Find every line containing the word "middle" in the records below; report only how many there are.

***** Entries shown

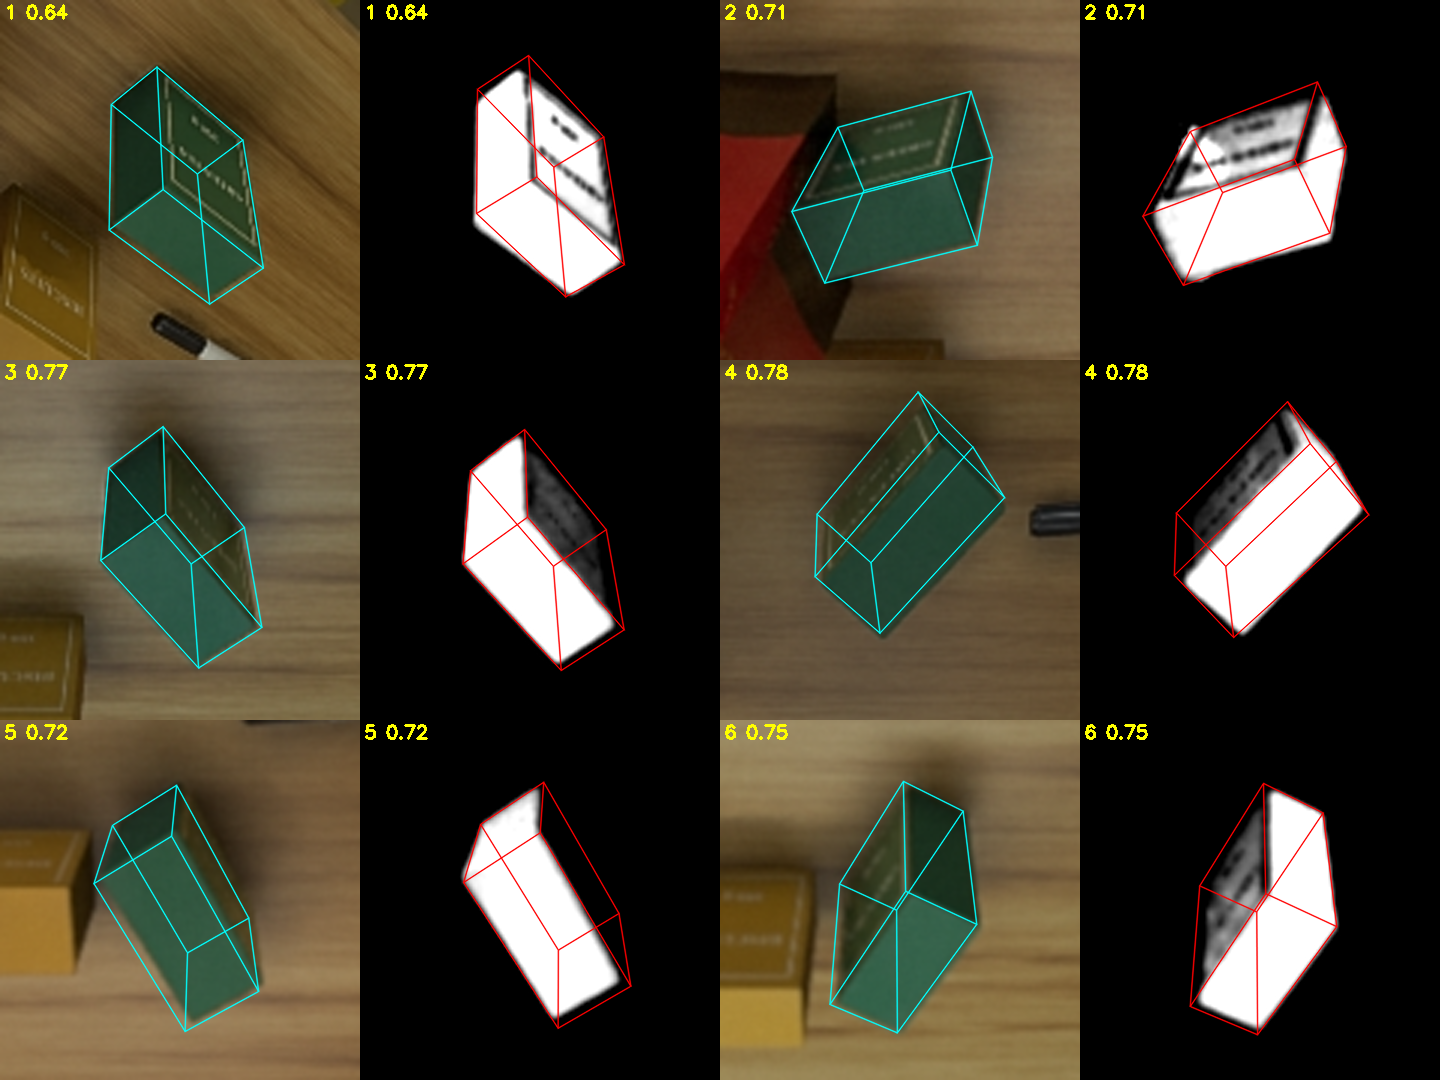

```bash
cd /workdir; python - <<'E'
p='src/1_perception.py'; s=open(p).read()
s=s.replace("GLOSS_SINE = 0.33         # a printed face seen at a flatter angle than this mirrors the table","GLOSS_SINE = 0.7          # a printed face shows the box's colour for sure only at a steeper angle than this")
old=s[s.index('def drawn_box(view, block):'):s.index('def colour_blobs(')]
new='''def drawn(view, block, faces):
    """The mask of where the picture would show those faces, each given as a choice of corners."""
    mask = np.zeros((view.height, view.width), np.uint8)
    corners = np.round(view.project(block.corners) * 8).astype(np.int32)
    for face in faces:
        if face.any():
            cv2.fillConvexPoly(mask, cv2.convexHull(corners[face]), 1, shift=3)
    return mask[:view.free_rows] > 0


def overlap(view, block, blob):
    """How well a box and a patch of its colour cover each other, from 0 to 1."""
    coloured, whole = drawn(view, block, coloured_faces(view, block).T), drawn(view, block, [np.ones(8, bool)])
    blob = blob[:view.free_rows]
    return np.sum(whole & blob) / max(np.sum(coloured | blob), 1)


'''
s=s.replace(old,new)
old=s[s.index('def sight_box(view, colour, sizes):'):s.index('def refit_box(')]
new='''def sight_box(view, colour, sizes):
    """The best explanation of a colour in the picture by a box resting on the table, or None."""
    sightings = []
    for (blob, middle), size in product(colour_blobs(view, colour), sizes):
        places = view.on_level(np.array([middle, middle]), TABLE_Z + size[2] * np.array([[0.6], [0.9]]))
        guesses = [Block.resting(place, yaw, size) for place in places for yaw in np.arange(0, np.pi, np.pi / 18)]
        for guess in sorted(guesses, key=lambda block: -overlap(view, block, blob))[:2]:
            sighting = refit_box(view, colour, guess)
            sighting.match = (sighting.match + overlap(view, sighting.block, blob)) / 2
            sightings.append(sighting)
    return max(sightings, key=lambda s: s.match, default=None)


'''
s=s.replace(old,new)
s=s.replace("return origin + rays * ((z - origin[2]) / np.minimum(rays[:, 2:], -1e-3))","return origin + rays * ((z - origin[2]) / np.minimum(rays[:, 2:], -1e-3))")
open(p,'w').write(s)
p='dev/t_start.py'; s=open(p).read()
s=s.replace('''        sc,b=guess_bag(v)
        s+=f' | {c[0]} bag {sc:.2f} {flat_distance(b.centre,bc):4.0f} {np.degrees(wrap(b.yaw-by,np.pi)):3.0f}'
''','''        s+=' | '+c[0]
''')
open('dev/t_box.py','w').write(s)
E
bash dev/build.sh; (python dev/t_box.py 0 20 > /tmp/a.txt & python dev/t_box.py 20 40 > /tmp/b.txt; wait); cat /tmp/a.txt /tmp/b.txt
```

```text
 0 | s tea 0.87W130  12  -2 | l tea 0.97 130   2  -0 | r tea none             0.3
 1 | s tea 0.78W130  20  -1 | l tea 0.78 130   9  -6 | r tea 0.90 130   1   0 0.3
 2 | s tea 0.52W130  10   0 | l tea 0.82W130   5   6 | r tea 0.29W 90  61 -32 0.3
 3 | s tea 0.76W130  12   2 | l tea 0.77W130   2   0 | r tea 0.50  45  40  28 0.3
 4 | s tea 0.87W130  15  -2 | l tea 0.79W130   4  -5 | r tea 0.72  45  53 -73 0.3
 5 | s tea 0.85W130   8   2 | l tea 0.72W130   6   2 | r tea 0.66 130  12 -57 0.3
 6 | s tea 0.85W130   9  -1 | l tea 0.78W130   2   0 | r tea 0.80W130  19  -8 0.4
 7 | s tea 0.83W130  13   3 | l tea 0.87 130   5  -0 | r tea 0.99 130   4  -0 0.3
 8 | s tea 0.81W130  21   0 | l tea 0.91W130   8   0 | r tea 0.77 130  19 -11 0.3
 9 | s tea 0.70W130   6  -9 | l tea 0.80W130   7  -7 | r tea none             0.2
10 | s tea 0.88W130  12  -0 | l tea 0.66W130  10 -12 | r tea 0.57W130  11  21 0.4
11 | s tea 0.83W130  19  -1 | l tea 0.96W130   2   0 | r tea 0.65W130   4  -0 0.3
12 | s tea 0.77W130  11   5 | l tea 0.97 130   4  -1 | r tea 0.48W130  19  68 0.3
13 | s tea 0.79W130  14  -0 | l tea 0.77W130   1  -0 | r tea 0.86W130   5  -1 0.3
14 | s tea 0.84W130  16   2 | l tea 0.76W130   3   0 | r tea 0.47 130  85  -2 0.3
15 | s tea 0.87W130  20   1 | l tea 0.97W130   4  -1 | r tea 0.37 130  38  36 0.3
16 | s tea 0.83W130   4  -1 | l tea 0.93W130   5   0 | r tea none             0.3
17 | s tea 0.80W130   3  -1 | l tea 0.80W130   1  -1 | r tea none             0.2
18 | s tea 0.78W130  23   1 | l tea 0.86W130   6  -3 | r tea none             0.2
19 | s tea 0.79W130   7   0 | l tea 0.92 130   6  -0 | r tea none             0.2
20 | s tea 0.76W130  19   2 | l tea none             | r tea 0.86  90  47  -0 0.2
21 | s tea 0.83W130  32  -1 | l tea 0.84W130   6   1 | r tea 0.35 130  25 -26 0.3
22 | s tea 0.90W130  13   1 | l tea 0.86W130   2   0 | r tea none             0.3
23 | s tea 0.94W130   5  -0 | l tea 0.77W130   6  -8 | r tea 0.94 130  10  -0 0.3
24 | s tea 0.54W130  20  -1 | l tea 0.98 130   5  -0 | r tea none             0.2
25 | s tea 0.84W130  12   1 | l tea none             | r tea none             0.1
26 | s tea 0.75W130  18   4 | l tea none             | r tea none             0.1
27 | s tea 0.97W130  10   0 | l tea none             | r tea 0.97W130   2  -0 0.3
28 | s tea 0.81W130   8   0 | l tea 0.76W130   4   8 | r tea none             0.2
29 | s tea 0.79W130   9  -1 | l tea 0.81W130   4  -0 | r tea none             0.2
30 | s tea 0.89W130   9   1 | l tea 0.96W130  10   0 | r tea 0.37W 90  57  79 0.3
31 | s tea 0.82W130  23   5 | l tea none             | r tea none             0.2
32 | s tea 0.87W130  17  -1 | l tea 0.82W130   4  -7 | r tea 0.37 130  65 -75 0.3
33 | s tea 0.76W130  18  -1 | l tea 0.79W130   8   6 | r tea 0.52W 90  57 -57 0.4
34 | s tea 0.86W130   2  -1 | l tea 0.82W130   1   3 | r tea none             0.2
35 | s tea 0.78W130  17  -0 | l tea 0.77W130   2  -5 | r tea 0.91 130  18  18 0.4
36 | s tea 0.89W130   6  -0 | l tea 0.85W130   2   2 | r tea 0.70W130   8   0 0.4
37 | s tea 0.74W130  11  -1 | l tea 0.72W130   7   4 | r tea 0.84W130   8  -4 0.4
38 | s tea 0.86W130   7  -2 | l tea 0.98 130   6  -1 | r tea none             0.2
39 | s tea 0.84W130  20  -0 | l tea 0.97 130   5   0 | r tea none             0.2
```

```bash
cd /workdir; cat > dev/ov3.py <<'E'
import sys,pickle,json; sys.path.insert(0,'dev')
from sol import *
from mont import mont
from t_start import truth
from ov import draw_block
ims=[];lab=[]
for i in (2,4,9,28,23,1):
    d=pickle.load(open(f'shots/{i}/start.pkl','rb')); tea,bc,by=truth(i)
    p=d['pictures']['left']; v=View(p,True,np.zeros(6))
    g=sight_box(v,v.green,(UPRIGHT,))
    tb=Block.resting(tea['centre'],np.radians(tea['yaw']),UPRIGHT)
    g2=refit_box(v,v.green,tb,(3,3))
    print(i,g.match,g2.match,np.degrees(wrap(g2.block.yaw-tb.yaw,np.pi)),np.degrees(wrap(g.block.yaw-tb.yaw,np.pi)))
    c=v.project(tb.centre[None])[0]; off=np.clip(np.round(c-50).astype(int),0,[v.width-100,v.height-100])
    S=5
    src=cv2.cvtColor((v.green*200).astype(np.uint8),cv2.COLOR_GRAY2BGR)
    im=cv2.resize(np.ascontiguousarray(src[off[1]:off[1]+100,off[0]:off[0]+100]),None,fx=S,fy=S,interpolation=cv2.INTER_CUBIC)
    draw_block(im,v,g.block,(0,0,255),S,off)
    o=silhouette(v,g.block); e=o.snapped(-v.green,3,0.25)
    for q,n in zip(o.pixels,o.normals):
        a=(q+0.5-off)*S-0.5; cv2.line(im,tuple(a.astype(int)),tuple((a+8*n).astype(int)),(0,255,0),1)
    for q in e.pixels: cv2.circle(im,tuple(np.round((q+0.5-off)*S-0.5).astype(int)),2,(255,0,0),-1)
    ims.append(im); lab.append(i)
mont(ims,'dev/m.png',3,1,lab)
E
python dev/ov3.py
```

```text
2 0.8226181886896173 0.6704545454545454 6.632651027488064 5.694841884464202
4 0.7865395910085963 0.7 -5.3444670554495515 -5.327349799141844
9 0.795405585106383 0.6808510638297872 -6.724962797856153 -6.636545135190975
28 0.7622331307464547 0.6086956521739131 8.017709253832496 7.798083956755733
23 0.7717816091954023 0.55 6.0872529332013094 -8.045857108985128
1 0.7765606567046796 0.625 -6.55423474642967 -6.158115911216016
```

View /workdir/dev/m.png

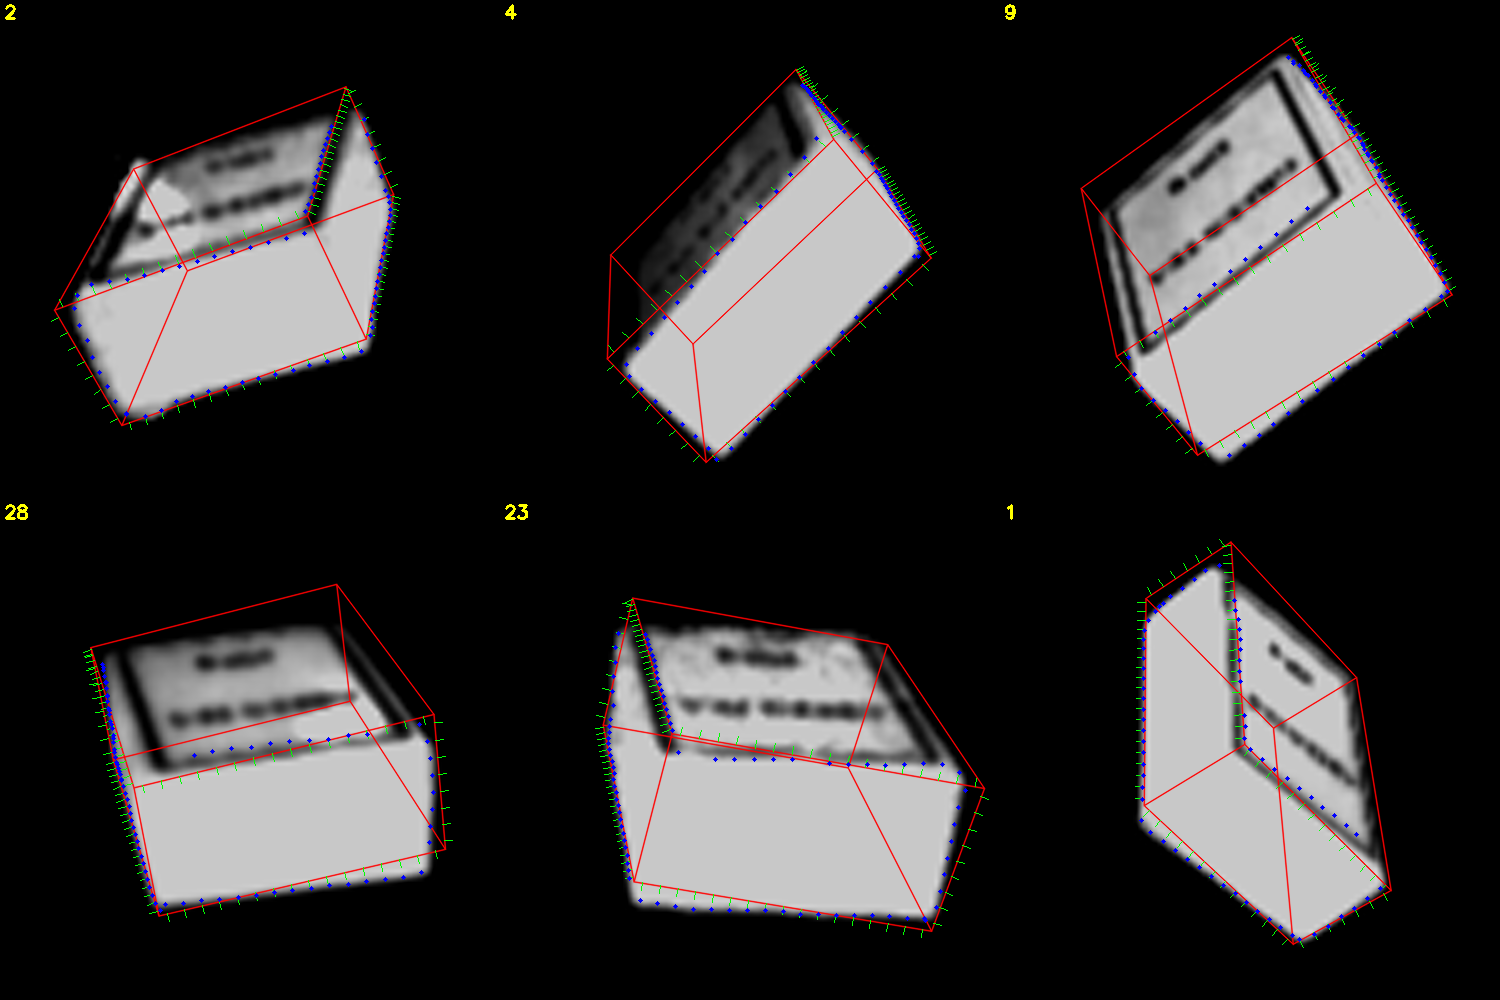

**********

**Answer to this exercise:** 2